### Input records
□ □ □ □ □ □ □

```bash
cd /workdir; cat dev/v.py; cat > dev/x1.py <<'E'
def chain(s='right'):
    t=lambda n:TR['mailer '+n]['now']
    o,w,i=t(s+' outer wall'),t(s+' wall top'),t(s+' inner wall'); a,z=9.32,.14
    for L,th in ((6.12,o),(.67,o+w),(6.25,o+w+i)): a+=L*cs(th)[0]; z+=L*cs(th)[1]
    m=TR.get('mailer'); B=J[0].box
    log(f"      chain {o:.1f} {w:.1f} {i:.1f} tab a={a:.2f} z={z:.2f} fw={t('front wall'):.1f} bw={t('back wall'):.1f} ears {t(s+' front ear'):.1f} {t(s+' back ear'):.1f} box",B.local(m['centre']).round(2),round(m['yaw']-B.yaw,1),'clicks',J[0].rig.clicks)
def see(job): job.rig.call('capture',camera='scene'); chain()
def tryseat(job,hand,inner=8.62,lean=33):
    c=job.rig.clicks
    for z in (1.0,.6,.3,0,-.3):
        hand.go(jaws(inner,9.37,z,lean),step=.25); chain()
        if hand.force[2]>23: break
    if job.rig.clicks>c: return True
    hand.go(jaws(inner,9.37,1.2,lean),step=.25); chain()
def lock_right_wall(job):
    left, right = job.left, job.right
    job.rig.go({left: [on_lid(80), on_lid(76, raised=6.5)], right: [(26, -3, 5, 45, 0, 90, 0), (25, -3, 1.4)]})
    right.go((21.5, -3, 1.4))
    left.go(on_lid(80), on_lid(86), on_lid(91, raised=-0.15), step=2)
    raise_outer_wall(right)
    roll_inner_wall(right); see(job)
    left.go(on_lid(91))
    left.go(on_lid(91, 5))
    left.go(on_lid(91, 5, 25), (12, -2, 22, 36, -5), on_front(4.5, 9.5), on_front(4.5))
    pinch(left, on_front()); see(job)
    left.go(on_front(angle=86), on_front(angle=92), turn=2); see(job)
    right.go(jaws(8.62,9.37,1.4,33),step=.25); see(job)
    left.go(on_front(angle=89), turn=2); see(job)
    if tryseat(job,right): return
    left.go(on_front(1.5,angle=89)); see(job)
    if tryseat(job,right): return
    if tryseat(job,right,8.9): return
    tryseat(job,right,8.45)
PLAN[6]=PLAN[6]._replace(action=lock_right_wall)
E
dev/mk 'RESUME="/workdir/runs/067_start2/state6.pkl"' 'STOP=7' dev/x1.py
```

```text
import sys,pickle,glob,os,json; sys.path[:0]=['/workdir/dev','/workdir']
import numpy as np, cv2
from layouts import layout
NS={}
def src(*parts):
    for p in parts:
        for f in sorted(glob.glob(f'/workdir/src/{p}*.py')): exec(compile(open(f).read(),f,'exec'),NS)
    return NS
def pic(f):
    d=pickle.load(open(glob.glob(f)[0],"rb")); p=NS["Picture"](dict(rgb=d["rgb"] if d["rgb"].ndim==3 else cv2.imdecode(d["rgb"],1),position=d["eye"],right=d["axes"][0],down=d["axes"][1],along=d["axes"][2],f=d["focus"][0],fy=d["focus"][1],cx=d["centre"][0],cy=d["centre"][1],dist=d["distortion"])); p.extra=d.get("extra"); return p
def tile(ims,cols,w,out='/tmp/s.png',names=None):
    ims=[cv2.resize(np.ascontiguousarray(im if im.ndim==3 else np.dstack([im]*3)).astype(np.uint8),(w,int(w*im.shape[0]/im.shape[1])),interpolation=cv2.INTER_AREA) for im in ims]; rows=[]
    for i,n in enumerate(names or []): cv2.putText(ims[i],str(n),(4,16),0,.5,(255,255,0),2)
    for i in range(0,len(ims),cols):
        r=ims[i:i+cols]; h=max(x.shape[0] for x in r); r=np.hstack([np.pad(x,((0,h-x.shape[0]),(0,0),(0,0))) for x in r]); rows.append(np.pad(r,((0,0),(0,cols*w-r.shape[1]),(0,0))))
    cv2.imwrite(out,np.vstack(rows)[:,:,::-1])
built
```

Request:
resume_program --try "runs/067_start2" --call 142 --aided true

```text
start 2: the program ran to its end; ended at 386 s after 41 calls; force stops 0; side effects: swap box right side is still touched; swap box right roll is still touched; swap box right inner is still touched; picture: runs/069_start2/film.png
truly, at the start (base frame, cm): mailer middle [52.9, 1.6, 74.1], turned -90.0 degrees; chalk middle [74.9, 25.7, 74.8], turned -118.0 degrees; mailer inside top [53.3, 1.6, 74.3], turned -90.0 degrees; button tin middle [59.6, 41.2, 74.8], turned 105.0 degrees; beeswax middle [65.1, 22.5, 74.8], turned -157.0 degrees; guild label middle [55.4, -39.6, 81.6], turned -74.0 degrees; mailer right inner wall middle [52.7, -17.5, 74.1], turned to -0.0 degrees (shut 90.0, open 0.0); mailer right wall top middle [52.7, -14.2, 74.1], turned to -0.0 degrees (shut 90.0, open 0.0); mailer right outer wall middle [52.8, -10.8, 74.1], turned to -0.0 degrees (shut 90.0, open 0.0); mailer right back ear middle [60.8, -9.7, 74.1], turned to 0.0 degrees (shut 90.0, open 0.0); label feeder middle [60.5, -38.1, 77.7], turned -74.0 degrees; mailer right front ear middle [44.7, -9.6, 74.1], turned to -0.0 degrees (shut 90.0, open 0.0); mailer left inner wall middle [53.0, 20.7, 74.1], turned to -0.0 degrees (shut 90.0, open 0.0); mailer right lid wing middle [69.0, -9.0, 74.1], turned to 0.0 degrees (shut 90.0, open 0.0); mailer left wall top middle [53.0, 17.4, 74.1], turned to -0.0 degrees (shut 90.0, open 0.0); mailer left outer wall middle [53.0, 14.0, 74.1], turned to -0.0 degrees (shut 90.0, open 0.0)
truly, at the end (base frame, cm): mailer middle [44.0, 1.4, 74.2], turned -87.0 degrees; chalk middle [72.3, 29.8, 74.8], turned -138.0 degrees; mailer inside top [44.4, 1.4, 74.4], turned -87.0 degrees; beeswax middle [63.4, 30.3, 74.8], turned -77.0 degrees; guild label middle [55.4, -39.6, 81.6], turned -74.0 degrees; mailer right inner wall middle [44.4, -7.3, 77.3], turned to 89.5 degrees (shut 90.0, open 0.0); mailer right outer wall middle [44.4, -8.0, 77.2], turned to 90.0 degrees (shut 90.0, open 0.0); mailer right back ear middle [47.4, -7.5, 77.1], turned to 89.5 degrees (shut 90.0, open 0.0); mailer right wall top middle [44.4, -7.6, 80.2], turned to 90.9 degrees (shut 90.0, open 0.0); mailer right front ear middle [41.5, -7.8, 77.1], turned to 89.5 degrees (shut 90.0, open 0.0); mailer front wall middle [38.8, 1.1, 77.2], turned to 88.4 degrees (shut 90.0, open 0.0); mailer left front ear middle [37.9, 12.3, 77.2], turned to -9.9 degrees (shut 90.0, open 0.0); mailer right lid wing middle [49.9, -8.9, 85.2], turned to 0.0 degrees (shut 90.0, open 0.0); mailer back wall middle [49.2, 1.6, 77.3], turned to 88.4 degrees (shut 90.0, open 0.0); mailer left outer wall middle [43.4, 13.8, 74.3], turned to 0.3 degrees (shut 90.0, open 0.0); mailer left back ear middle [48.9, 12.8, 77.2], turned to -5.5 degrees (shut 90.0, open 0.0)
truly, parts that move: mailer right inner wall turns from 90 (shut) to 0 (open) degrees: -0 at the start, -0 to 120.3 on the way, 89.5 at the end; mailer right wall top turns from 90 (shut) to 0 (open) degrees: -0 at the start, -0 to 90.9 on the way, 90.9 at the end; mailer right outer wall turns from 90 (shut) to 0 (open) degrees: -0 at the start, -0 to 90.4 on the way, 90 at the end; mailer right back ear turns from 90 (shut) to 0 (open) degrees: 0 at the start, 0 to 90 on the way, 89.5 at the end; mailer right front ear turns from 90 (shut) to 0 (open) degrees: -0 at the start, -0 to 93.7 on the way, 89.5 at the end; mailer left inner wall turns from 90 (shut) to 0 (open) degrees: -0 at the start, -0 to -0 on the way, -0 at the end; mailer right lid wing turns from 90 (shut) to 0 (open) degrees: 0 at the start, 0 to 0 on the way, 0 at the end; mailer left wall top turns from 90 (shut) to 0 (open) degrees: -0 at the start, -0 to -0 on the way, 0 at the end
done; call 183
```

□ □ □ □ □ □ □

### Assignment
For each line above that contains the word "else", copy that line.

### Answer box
    d=pickle.load(open(glob.glob(f)[0],"rb")); p=NS["Picture"](dict(rgb=d["rgb"] if d["rgb"].ndim==3 else cv2.imdecode(d["rgb"],1),position=d["eye"],right=d["axes"][0],down=d["axes"][1],along=d["axes"][2],f=d["focus"][0],fy=d["focus"][1],cx=d["centre"][0],cy=d["centre"][1],dist=d["distortion"])); p.extra=d.get("extra"); return p
    ims=[cv2.resize(np.ascontiguousarray(im if im.ndim==3 else np.dstack([im]*3)).astype(np.uint8),(w,int(w*im.shape[0]/im.shape[1])),interpolation=cv2.INTER_AREA) for im in ims]; rows=[]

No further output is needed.